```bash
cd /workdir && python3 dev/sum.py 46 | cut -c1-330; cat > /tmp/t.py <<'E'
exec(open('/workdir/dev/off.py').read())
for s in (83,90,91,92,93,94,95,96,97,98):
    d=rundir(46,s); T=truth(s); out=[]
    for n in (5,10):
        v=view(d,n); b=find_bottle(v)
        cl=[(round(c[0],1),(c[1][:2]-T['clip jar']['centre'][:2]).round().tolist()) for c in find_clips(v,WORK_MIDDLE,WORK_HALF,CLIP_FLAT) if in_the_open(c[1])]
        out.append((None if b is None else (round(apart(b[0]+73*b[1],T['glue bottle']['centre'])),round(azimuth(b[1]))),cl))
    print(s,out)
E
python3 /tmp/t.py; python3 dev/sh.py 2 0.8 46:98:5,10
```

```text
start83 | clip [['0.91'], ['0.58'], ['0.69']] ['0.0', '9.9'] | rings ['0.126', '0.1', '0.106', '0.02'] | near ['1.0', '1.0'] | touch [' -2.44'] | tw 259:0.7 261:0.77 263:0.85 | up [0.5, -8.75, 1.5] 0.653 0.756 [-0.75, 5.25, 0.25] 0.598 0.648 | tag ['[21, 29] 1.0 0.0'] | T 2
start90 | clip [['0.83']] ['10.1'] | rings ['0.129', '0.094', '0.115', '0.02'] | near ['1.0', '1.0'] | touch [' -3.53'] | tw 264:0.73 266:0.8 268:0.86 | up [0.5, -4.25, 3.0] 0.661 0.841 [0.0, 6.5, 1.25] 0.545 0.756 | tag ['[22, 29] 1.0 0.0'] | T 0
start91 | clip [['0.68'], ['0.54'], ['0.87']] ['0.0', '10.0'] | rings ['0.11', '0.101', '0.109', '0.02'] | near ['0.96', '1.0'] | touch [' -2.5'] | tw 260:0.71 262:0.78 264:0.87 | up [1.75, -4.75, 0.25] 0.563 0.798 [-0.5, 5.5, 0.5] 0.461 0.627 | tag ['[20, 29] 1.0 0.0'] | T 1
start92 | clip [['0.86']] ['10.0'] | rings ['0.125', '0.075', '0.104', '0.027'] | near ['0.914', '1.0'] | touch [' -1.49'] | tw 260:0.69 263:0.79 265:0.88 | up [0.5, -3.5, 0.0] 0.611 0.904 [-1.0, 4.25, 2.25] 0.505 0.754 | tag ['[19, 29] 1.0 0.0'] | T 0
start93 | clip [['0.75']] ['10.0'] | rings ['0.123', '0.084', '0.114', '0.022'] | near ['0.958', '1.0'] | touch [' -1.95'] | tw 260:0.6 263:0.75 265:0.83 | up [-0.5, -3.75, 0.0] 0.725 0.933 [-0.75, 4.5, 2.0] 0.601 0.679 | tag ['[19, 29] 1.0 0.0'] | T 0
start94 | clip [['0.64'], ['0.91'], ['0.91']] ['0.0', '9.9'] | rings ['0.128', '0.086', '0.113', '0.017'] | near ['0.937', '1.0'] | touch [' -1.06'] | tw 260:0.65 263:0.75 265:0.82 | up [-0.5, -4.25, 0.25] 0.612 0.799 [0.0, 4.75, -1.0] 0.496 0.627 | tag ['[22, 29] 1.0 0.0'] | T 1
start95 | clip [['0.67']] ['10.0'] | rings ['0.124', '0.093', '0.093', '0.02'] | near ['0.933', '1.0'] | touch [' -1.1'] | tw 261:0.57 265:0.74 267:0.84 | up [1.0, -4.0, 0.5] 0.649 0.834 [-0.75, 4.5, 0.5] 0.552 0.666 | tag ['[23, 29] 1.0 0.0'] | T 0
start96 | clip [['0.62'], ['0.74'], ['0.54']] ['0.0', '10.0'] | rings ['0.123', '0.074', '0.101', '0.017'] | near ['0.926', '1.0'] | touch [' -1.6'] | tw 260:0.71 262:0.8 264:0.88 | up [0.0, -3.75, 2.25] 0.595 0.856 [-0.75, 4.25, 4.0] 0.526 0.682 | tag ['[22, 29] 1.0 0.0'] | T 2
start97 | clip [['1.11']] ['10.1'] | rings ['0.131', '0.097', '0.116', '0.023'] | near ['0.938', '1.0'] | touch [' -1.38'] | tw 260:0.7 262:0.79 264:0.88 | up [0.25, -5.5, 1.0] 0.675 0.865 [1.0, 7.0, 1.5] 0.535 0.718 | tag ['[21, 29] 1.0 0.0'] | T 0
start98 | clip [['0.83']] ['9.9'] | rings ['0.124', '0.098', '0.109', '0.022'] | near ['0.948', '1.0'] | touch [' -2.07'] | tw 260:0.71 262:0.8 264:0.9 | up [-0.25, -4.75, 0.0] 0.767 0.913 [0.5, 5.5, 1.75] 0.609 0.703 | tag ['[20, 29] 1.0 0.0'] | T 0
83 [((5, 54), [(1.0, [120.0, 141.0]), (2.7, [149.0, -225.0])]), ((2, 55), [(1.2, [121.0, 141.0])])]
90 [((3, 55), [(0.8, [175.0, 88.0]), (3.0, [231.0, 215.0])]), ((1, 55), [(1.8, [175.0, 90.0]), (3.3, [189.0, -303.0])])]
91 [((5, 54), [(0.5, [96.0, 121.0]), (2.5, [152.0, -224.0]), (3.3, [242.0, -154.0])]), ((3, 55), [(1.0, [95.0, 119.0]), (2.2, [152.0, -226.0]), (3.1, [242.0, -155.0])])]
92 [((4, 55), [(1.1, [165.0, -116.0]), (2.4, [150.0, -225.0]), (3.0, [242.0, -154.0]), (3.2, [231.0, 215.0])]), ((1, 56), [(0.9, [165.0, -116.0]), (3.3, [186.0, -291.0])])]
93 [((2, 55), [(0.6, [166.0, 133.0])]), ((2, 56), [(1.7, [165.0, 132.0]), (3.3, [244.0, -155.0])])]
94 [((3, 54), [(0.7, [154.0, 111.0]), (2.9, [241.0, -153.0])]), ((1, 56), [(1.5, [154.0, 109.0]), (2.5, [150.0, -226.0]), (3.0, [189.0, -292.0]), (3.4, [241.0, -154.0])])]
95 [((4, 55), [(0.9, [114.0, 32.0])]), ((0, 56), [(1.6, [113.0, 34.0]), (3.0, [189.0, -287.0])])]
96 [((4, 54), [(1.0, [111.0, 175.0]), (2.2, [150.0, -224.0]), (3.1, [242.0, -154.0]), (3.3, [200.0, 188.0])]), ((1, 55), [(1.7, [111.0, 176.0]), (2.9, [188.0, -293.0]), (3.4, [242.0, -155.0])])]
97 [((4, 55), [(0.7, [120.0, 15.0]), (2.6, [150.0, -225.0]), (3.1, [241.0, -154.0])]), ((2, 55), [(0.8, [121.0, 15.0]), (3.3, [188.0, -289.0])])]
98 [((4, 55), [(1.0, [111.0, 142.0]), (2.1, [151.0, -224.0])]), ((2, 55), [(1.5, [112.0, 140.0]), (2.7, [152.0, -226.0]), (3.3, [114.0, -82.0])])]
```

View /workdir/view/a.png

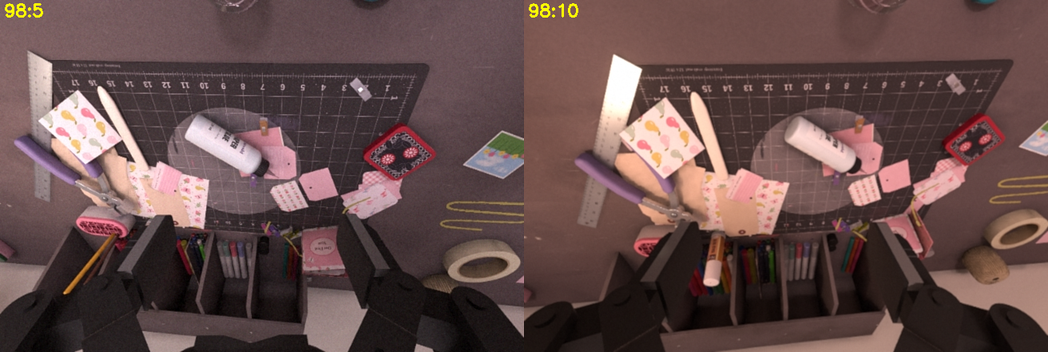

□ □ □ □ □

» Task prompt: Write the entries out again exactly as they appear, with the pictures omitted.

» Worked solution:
```bash
cd /workdir && python3 dev/sum.py 46 | cut -c1-330; cat > /tmp/t.py <<'E'
exec(open('/workdir/dev/off.py').read())
for s in (83,90,91,92,93,94,95,96,97,98):
    d=rundir(46,s); T=truth(s); out=[]
    for n in (5,10):
        v=view(d,n); b=find_bottle(v)
        cl=[(round(c[0],1),(c[1][:2]-T['clip jar']['centre'][:2]).round().tolist()) for c in find_clips(v,WORK_MIDDLE,WORK_HALF,CLIP_FLAT) if in_the_open(c[1])]
        out.append((None if b is None else (round(apart(b[0]+73*b[1],T['glue bottle']['centre'])),round(azimuth(b[1]))),cl))
    print(s,out)
E
python3 /tmp/t.py; python3 dev/sh.py 2 0.8 46:98:5,10
```

```text
start83 | clip [['0.91'], ['0.58'], ['0.69']] ['0.0', '9.9'] | rings ['0.126', '0.1', '0.106', '0.02'] | near ['1.0', '1.0'] | touch [' -2.44'] | tw 259:0.7 261:0.77 263:0.85 | up [0.5, -8.75, 1.5] 0.653 0.756 [-0.75, 5.25, 0.25] 0.598 0.648 | tag ['[21, 29] 1.0 0.0'] | T 2
start90 | clip [['0.83']] ['10.1'] | rings ['0.129', '0.094', '0.115', '0.02'] | near ['1.0', '1.0'] | touch [' -3.53'] | tw 264:0.73 266:0.8 268:0.86 | up [0.5, -4.25, 3.0] 0.661 0.841 [0.0, 6.5, 1.25] 0.545 0.756 | tag ['[22, 29] 1.0 0.0'] | T 0
start91 | clip [['0.68'], ['0.54'], ['0.87']] ['0.0', '10.0'] | rings ['0.11', '0.101', '0.109', '0.02'] | near ['0.96', '1.0'] | touch [' -2.5'] | tw 260:0.71 262:0.78 264:0.87 | up [1.75, -4.75, 0.25] 0.563 0.798 [-0.5, 5.5, 0.5] 0.461 0.627 | tag ['[20, 29] 1.0 0.0'] | T 1
start92 | clip [['0.86']] ['10.0'] | rings ['0.125', '0.075', '0.104', '0.027'] | near ['0.914', '1.0'] | touch [' -1.49'] | tw 260:0.69 263:0.79 265:0.88 | up [0.5, -3.5, 0.0] 0.611 0.904 [-1.0, 4.25, 2.25] 0.505 0.754 | tag ['[19, 29] 1.0 0.0'] | T 0
start93 | clip [['0.75']] ['10.0'] | rings ['0.123', '0.084', '0.114', '0.022'] | near ['0.958', '1.0'] | touch [' -1.95'] | tw 260:0.6 263:0.75 265:0.83 | up [-0.5, -3.75, 0.0] 0.725 0.933 [-0.75, 4.5, 2.0] 0.601 0.679 | tag ['[19, 29] 1.0 0.0'] | T 0
start94 | clip [['0.64'], ['0.91'], ['0.91']] ['0.0', '9.9'] | rings ['0.128', '0.086', '0.113', '0.017'] | near ['0.937', '1.0'] | touch [' -1.06'] | tw 260:0.65 263:0.75 265:0.82 | up [-0.5, -4.25, 0.25] 0.612 0.799 [0.0, 4.75, -1.0] 0.496 0.627 | tag ['[22, 29] 1.0 0.0'] | T 1
start95 | clip [['0.67']] ['10.0'] | rings ['0.124', '0.093', '0.093', '0.02'] | near ['0.933', '1.0'] | touch [' -1.1'] | tw 261:0.57 265:0.74 267:0.84 | up [1.0, -4.0, 0.5] 0.649 0.834 [-0.75, 4.5, 0.5] 0.552 0.666 | tag ['[23, 29] 1.0 0.0'] | T 0
start96 | clip [['0.62'], ['0.74'], ['0.54']] ['0.0', '10.0'] | rings ['0.123', '0.074', '0.101', '0.017'] | near ['0.926', '1.0'] | touch [' -1.6'] | tw 260:0.71 262:0.8 264:0.88 | up [0.0, -3.75, 2.25] 0.595 0.856 [-0.75, 4.25, 4.0] 0.526 0.682 | tag ['[22, 29] 1.0 0.0'] | T 2
start97 | clip [['1.11']] ['10.1'] | rings ['0.131', '0.097', '0.116', '0.023'] | near ['0.938', '1.0'] | touch [' -1.38'] | tw 260:0.7 262:0.79 264:0.88 | up [0.25, -5.5, 1.0] 0.675 0.865 [1.0, 7.0, 1.5] 0.535 0.718 | tag ['[21, 29] 1.0 0.0'] | T 0
start98 | clip [['0.83']] ['9.9'] | rings ['0.124', '0.098', '0.109', '0.022'] | near ['0.948', '1.0'] | touch [' -2.07'] | tw 260:0.71 262:0.8 264:0.9 | up [-0.25, -4.75, 0.0] 0.767 0.913 [0.5, 5.5, 1.75] 0.609 0.703 | tag ['[20, 29] 1.0 0.0'] | T 0
83 [((5, 54), [(1.0, [120.0, 141.0]), (2.7, [149.0, -225.0])]), ((2, 55), [(1.2, [121.0, 141.0])])]
90 [((3, 55), [(0.8, [175.0, 88.0]), (3.0, [231.0, 215.0])]), ((1, 55), [(1.8, [175.0, 90.0]), (3.3, [189.0, -303.0])])]
91 [((5, 54), [(0.5, [96.0, 121.0]), (2.5, [152.0, -224.0]), (3.3, [242.0, -154.0])]), ((3, 55), [(1.0, [95.0, 119.0]), (2.2, [152.0, -226.0]), (3.1, [242.0, -155.0])])]
92 [((4, 55), [(1.1, [165.0, -116.0]), (2.4, [150.0, -225.0]), (3.0, [242.0, -154.0]), (3.2, [231.0, 215.0])]), ((1, 56), [(0.9, [165.0, -116.0]), (3.3, [186.0, -291.0])])]
93 [((2, 55), [(0.6, [166.0, 133.0])]), ((2, 56), [(1.7, [165.0, 132.0]), (3.3, [244.0, -155.0])])]
94 [((3, 54), [(0.7, [154.0, 111.0]), (2.9, [241.0, -153.0])]), ((1, 56), [(1.5, [154.0, 109.0]), (2.5, [150.0, -226.0]), (3.0, [189.0, -292.0]), (3.4, [241.0, -154.0])])]
95 [((4, 55), [(0.9, [114.0, 32.0])]), ((0, 56), [(1.6, [113.0, 34.0]), (3.0, [189.0, -287.0])])]
96 [((4, 54), [(1.0, [111.0, 175.0]), (2.2, [150.0, -224.0]), (3.1, [242.0, -154.0]), (3.3, [200.0, 188.0])]), ((1, 55), [(1.7, [111.0, 176.0]), (2.9, [188.0, -293.0]), (3.4, [242.0, -155.0])])]
97 [((4, 55), [(0.7, [120.0, 15.0]), (2.6, [150.0, -225.0]), (3.1, [241.0, -154.0])]), ((2, 55), [(0.8, [121.0, 15.0]), (3.3, [188.0, -289.0])])]
98 [((4, 55), [(1.0, [111.0, 142.0]), (2.1, [151.0, -224.0])]), ((2, 55), [(1.5, [112.0, 140.0]), (2.7, [152.0, -226.0]), (3.3, [114.0, -82.0])])]
```

View /workdir/view/a.png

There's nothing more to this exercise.